Alan Ryan
Rise of the Middling Sort
Bourgeois Equality: How Ideas, not Capital or Institutions, Enriched the World
By Deirdre N McCloskey
University of Chicago Press 787pp £31.50
Bourgeois Equality is the third and final volume in an astonishing trilogy on a familiar question: how to explain the exponential increase in the production and consumption of goods and services of all sorts – what Deirdre McCloskey refers to generically as ‘stuff’ – over the past century and a half. The trilogy is astonishing partly because of its sheer bulk: Bourgeois Equality is almost eight hundred pages long, and its companion volumes, Bourgeois Dignity and Bourgeois Virtues, are scarcely shorter.

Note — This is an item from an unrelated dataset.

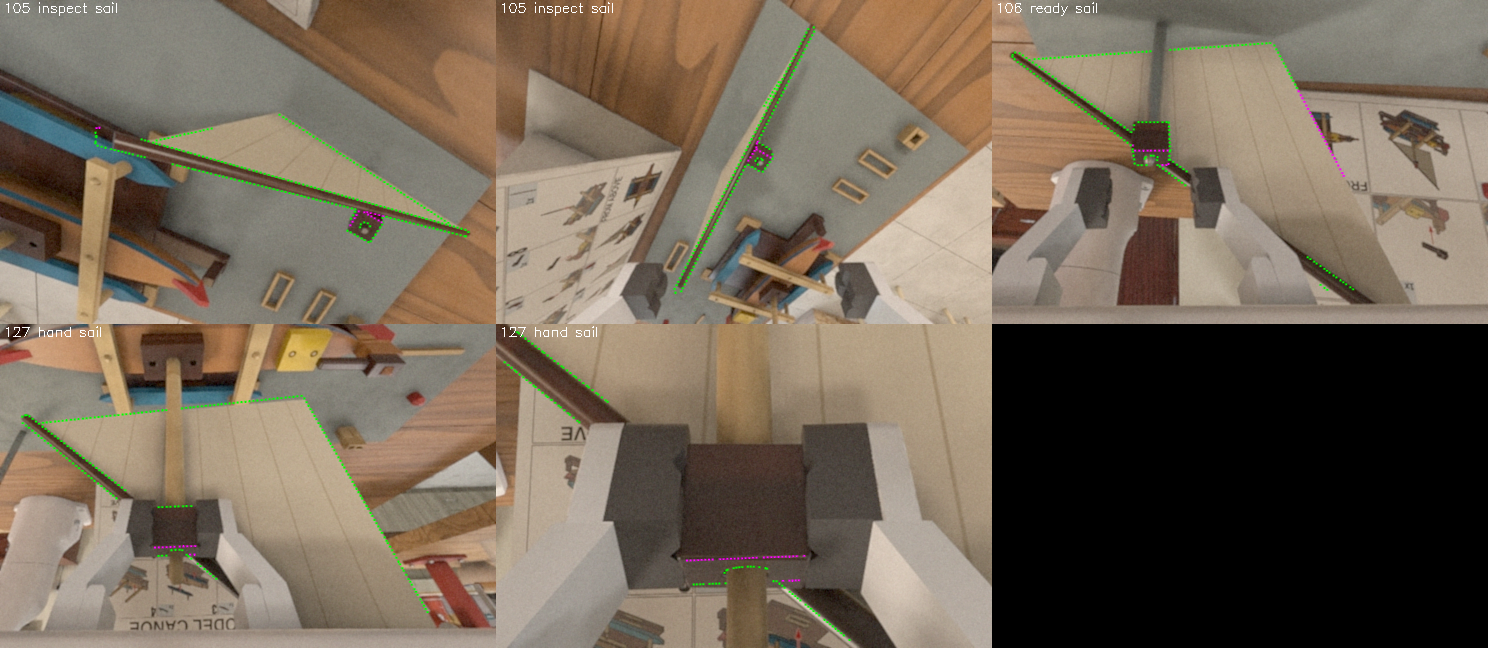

But the really remarkable feature is its theoretical underpinning.
What these books argue is that the prosperity of the modern world cannot be explained by technological change, or by clear and scrupulously enforced property rights, or by Max Weber’s ‘Protestant ethic’, or by what Marx called the ‘extraction of surplus value’, or by any other of the usual suspects. What explains the explosion in productivity, economic growth and material wellbeing over the past century and a half is changes in ideas. McCloskey has produced something very unlikely: an idealist defence of materialism and an idealist account of how what she calls ‘betterment’ has come about. It is engrossing, even when it is not entirely convincing. It is also written with immense high spirits.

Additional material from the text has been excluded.